The Cocktail Garden: Before and After


Last week I posted garden designer Susan Morrison’s lovely hand-drawn plans of my cocktail garden, which she designed in response to my desperate plea for help. You can see the final results in the February issue of Sunset magazine, but maybe you’d like to see where we started.

Because I am a big believer in showing gardens when they look like crap, not just when they look great, I searched around for the absolute worst photos I could find of this narrow side yard. This is one of those awkward spaces sandwiched between my kitchen door and my neighbor’s house. It was really the only spot that would work for a cocktail garden–we have chickens free-ranging in the back and fencing them out seemed too complicated, and  the front yard was too exposed. That left this space, which is great because of the access to the kitchen, but awkward otherwise.

Here it is, in all its unweeded horribleness, from the front:

And here is more unweeded horribleness from the back looking toward the front:

This is the highly inaccurate and confusing diagram I sent to Susan, who lives six hours away and had to design the garden without ever visiting it:

and here is the totally meaningless sketch I sent, which was supposed to convey my ideas for the garden, whatever those were.  Basically, I was trying to convey the idea of height and vertical gardening and bar-like drinking/hangout spaces, and also the idea of painted wood containers, because I live in a neighborhood of painted wood Victorian houses and it wouldn’t make sense here to do stone planters or Italian pottery or anything like that.

Here’s what I got back from Susan, after much discussion:

I knew I needed to replace the fence, which was on its way out anyway.   I was also willing to replace the concrete walkway, which was very old and cracked and uneven.  So Susan greatly expanded the concrete, which not only made for more of a hangout space, but it gave us a place to park the ridiculous oversized trash and recycling bins we’d recently been issued (lower right in this plan), which could be wheeled away and replaced with a chair for parties.  Expanding the concrete also got rid of the “bowling alley” effect (or at least reduced it) by making the garden more viewable from various angles, not just front-to-back.

What happened next?  I hired fence guys, hired a concrete guy, and hired a guy to make wooden planters. I saw some of his planters at a local garden center and they put me in touch with him.  He used to work at one of the mills (this is timber country up here, folks) and had access to second-grade wood at a good price.  He made me 13 containers in all, including the raised planter-turned bar you’ll see in a minute.

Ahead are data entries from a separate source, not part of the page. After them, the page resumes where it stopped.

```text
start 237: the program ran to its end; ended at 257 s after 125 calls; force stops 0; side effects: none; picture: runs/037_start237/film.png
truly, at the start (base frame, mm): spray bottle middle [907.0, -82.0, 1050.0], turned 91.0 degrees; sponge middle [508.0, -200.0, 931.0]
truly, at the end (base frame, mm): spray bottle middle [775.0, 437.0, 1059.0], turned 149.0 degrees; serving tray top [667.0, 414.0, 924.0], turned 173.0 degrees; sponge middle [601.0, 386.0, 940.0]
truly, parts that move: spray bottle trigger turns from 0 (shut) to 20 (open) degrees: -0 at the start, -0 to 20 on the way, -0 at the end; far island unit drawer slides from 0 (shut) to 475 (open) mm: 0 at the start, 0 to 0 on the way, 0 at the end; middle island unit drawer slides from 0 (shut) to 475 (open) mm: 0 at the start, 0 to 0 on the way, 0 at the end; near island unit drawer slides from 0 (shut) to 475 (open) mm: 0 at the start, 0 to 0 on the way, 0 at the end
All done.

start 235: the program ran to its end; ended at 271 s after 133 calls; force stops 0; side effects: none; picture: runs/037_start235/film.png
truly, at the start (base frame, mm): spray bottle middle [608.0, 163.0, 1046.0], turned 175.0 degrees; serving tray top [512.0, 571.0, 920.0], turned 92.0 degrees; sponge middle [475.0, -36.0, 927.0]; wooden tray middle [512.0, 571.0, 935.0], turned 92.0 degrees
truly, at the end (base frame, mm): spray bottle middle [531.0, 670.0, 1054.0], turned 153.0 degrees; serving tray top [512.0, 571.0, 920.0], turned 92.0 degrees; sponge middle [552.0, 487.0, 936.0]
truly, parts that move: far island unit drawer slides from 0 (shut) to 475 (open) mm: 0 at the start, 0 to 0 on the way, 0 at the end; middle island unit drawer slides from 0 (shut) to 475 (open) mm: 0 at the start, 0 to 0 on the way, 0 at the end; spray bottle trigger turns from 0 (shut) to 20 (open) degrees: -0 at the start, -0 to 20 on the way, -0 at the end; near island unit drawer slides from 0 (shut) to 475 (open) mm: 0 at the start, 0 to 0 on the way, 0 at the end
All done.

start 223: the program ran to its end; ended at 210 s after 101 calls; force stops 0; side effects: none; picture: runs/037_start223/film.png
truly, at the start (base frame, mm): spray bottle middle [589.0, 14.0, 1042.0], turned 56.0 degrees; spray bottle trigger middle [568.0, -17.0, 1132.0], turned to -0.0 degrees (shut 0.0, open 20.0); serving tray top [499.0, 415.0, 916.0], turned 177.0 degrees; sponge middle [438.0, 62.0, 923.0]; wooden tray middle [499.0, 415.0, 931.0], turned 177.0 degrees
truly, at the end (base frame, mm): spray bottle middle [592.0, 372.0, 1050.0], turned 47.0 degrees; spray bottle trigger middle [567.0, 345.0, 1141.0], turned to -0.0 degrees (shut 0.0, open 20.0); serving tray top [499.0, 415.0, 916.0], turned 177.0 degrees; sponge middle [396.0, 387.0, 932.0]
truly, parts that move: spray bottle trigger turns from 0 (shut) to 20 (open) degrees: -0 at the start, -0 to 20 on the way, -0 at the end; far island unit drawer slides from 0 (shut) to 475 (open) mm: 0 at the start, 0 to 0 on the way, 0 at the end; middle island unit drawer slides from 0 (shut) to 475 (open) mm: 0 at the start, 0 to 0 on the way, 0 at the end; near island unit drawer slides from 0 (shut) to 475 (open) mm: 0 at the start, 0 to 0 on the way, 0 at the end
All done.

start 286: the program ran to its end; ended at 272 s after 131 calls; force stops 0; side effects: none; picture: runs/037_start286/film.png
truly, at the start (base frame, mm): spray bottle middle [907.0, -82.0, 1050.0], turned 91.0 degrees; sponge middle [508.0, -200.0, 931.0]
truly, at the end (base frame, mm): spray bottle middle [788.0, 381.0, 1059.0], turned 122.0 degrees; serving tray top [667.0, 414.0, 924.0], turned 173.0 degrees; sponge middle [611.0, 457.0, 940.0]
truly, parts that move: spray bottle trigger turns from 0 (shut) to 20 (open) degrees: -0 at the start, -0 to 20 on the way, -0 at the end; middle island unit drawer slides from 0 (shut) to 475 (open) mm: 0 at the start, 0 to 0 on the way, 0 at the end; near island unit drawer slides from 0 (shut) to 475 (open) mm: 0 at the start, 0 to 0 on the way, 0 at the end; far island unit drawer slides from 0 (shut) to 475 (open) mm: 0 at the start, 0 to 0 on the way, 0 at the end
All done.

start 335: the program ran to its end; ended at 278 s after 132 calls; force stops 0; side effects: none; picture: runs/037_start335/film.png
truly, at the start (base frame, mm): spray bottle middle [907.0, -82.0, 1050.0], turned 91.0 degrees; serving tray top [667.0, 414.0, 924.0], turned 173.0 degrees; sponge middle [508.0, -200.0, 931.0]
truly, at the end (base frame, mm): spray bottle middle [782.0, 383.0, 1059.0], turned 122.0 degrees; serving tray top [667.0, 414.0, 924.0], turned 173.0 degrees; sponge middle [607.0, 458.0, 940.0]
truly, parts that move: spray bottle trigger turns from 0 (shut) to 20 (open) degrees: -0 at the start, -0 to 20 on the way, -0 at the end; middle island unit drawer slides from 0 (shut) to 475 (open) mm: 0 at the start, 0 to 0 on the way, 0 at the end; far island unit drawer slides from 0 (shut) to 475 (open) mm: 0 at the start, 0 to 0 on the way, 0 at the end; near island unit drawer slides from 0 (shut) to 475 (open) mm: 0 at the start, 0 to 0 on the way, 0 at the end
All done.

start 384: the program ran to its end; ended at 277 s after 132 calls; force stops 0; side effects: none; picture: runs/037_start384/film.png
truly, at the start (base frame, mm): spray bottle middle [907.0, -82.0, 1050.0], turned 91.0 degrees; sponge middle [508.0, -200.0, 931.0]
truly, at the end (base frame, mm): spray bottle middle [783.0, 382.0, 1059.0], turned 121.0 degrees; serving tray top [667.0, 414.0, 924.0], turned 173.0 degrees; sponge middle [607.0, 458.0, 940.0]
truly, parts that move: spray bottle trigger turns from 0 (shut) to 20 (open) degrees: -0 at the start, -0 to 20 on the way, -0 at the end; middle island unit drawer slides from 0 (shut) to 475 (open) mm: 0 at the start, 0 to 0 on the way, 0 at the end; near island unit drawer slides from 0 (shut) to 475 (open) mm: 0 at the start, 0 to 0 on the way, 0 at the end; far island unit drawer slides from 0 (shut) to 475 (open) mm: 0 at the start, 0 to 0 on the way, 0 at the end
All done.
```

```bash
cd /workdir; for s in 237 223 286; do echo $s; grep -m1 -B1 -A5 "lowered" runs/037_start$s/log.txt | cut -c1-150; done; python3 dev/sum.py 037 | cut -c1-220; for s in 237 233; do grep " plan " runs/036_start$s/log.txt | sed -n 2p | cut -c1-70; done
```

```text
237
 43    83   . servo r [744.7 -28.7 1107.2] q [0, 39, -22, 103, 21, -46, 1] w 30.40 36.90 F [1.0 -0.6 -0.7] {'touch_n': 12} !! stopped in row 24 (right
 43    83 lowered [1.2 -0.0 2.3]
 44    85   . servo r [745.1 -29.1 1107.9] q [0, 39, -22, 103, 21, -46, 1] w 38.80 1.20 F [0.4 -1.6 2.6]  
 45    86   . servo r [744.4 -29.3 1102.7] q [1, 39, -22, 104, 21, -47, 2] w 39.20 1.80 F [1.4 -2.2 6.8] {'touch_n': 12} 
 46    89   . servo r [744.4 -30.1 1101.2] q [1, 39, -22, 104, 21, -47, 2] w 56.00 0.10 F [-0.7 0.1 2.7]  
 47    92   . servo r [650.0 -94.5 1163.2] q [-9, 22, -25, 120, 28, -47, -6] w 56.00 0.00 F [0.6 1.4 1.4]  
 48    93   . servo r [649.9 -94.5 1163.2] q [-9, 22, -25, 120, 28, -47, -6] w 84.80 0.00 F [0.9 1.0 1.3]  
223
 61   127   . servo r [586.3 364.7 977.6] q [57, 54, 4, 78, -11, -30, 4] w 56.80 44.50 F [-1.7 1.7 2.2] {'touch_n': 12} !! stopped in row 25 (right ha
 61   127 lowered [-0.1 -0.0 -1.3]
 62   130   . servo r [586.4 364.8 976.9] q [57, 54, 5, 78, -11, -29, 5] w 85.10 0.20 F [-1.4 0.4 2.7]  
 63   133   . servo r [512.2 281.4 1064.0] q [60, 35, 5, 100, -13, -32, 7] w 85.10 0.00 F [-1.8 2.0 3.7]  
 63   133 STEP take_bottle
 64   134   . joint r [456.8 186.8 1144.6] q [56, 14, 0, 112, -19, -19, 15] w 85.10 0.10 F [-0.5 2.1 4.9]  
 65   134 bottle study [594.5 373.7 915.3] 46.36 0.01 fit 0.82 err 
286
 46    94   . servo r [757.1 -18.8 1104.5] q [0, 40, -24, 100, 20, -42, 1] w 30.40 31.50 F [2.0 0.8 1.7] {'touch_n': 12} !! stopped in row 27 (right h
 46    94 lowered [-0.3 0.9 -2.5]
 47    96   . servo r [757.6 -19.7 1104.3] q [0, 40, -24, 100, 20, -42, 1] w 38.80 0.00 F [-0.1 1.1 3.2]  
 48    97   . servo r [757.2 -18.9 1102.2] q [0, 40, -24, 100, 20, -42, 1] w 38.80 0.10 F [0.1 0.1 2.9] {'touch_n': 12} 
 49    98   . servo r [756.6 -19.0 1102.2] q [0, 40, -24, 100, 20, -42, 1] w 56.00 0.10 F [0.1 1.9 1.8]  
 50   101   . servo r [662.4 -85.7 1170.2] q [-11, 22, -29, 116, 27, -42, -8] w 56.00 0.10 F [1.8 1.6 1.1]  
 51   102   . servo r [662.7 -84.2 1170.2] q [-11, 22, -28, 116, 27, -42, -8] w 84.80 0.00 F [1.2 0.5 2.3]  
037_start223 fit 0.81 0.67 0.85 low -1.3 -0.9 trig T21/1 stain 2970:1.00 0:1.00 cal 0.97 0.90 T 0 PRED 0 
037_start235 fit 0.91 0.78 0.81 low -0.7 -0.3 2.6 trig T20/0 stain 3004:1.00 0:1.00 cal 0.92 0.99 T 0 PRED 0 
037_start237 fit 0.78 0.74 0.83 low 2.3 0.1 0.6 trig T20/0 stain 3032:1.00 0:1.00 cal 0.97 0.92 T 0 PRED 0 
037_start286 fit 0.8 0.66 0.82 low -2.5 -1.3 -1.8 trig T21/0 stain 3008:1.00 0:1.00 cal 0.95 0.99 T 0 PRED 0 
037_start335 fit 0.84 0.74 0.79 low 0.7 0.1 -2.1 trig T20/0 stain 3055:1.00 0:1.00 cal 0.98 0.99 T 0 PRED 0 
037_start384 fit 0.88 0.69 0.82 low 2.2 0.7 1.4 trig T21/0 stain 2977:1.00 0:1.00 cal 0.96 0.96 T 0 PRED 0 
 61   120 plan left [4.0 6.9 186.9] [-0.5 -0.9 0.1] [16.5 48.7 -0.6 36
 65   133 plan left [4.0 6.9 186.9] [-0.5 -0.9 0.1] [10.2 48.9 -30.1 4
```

First, this thing showed up.  I picked a warm, natural color called Goldenrod from Brickform. This color was specifically chosen to match a color scheme I’d carefully selected with the help of a local professional who has never steered me wrong.  I then rejected the entire color scheme, but only after the concrete was poured and I had applied said scheme to the fence and most of the planters.  But more about that in a minute!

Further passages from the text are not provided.